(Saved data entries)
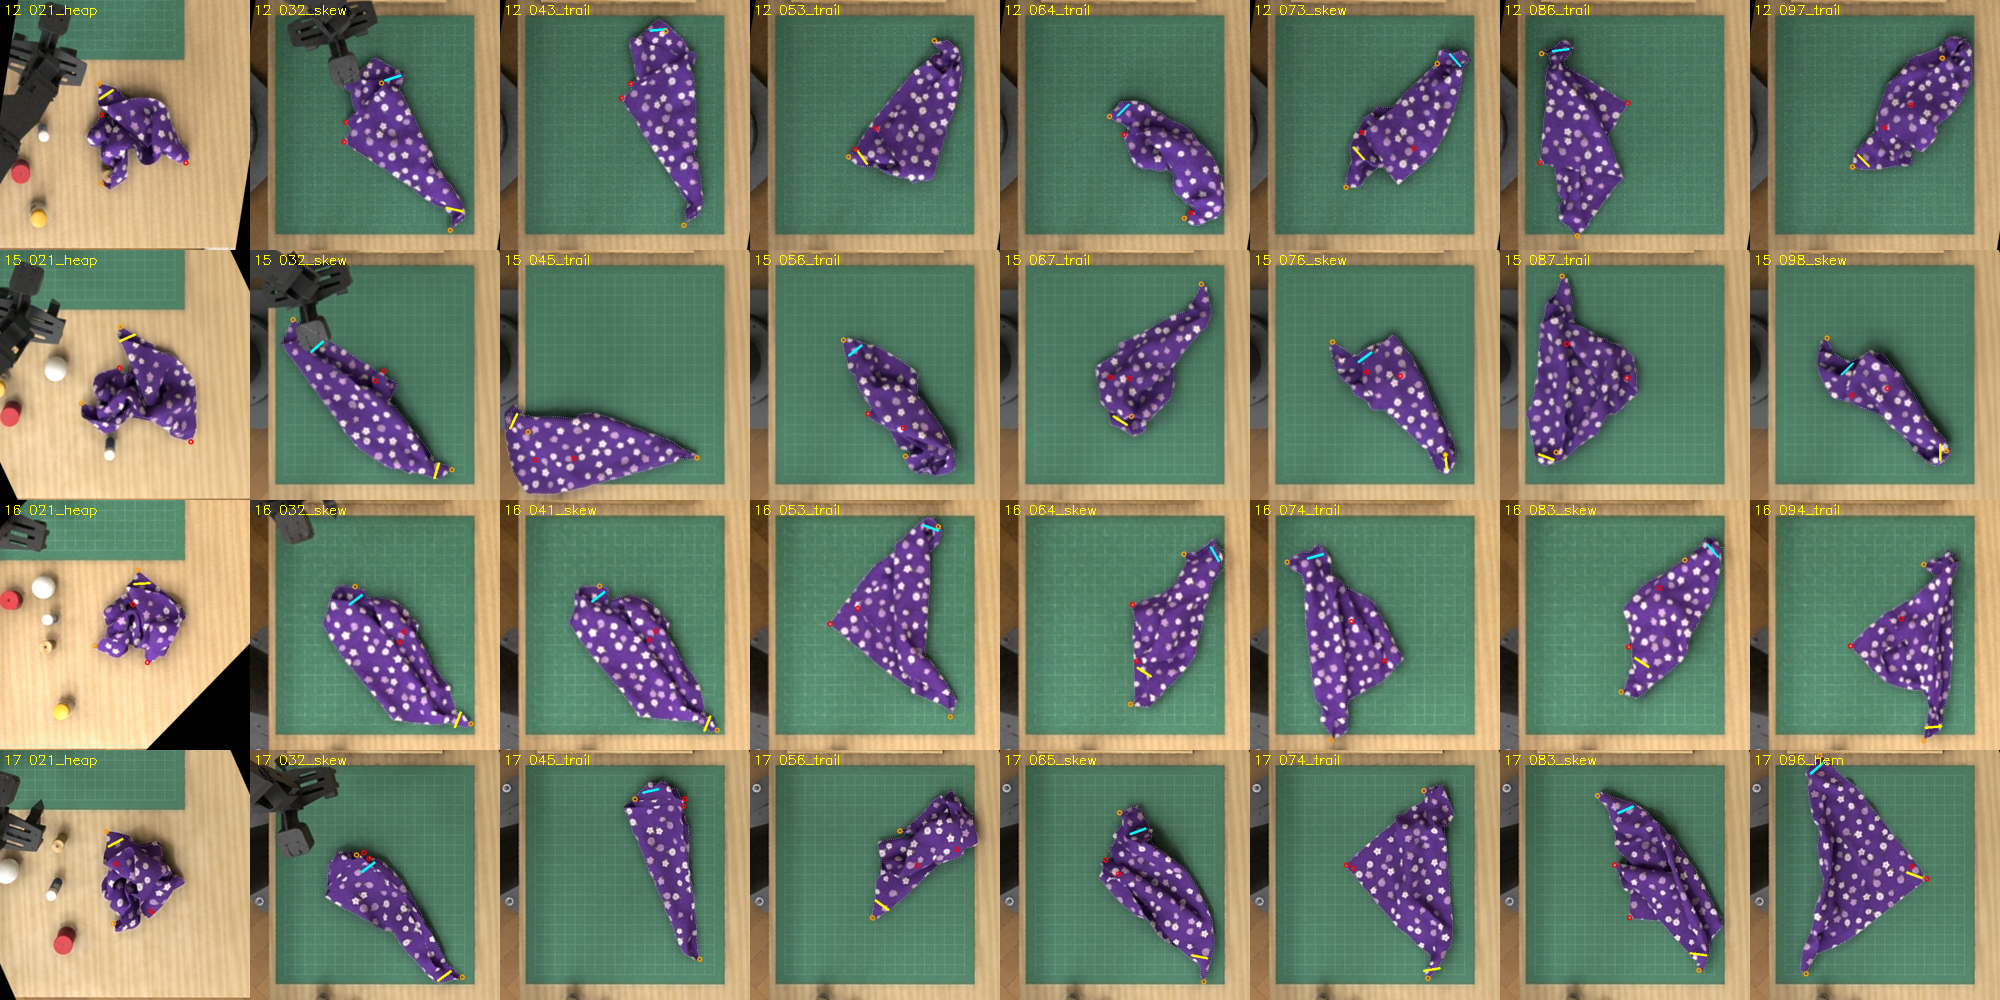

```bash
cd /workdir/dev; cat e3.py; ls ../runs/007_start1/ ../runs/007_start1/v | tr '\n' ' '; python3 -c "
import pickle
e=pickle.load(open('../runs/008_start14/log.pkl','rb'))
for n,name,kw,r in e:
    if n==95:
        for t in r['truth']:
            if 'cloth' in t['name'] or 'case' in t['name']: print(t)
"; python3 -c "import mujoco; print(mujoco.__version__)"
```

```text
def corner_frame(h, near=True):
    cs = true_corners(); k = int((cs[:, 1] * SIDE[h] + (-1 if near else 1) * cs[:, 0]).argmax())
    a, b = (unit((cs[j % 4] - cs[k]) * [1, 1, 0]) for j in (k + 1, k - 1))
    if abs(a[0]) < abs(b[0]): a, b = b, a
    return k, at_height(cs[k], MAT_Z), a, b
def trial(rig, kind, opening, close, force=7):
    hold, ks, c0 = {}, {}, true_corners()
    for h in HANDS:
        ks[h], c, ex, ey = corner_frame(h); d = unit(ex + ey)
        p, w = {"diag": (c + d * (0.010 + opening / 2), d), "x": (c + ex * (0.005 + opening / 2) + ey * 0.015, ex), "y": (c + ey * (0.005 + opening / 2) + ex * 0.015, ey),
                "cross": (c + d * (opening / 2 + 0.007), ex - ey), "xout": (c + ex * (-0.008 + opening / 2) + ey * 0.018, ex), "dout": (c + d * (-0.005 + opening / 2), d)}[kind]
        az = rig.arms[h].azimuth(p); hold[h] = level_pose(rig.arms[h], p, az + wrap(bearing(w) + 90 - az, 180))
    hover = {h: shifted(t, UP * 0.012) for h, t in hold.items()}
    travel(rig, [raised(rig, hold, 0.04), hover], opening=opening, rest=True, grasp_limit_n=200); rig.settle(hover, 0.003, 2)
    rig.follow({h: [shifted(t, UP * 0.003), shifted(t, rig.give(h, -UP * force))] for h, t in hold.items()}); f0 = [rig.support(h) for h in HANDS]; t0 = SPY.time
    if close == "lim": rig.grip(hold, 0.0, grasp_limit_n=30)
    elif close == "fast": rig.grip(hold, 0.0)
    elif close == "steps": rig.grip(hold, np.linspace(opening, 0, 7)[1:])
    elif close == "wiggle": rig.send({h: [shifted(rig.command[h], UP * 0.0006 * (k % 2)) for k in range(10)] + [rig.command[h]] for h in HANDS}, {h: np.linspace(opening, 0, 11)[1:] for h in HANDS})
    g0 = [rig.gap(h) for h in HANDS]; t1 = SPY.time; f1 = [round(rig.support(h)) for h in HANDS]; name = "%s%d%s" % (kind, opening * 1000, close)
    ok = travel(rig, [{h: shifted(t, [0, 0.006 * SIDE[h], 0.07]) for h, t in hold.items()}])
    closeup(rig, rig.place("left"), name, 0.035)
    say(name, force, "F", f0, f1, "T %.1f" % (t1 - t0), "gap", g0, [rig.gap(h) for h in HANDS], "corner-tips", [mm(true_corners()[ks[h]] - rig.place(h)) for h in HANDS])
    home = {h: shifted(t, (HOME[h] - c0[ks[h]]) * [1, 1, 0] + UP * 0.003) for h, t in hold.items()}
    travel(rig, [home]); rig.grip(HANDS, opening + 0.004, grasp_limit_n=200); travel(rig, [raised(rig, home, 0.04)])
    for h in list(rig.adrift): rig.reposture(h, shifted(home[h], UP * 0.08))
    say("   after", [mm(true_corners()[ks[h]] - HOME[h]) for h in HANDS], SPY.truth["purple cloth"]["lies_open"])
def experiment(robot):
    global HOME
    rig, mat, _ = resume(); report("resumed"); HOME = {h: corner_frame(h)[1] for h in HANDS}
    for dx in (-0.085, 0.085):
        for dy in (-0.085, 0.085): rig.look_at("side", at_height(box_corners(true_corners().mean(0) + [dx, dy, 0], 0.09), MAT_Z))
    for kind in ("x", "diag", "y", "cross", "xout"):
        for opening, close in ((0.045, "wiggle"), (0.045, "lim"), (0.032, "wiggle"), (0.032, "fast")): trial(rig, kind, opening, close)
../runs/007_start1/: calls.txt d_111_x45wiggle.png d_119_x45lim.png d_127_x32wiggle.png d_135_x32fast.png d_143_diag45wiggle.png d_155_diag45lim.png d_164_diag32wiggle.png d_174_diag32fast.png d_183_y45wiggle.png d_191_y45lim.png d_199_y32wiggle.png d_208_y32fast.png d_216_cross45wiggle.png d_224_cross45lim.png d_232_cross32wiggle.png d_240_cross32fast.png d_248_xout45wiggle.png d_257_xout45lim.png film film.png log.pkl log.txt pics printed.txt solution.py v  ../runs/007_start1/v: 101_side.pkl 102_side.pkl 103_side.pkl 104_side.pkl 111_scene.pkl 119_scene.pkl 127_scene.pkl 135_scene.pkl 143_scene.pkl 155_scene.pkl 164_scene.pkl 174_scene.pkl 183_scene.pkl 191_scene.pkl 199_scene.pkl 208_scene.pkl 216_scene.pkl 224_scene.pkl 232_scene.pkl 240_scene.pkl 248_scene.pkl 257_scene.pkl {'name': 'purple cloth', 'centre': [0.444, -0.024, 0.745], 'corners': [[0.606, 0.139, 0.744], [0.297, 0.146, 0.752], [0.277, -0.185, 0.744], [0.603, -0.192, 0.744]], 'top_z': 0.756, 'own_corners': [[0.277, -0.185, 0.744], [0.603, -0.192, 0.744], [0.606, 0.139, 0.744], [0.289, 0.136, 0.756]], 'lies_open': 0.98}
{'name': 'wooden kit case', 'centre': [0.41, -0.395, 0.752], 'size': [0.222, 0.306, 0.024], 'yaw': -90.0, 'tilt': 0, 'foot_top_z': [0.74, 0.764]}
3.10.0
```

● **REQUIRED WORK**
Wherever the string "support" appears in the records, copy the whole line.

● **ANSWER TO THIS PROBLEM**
    rig.follow({h: [shifted(t, UP * 0.003), shifted(t, rig.give(h, -UP * force))] for h, t in hold.items()}); f0 = [rig.support(h) for h in HANDS]; t0 = SPY.time
    g0 = [rig.gap(h) for h in HANDS]; t1 = SPY.time; f1 = [round(rig.support(h)) for h in HANDS]; name = "%s%d%s" % (kind, opening * 1000, close)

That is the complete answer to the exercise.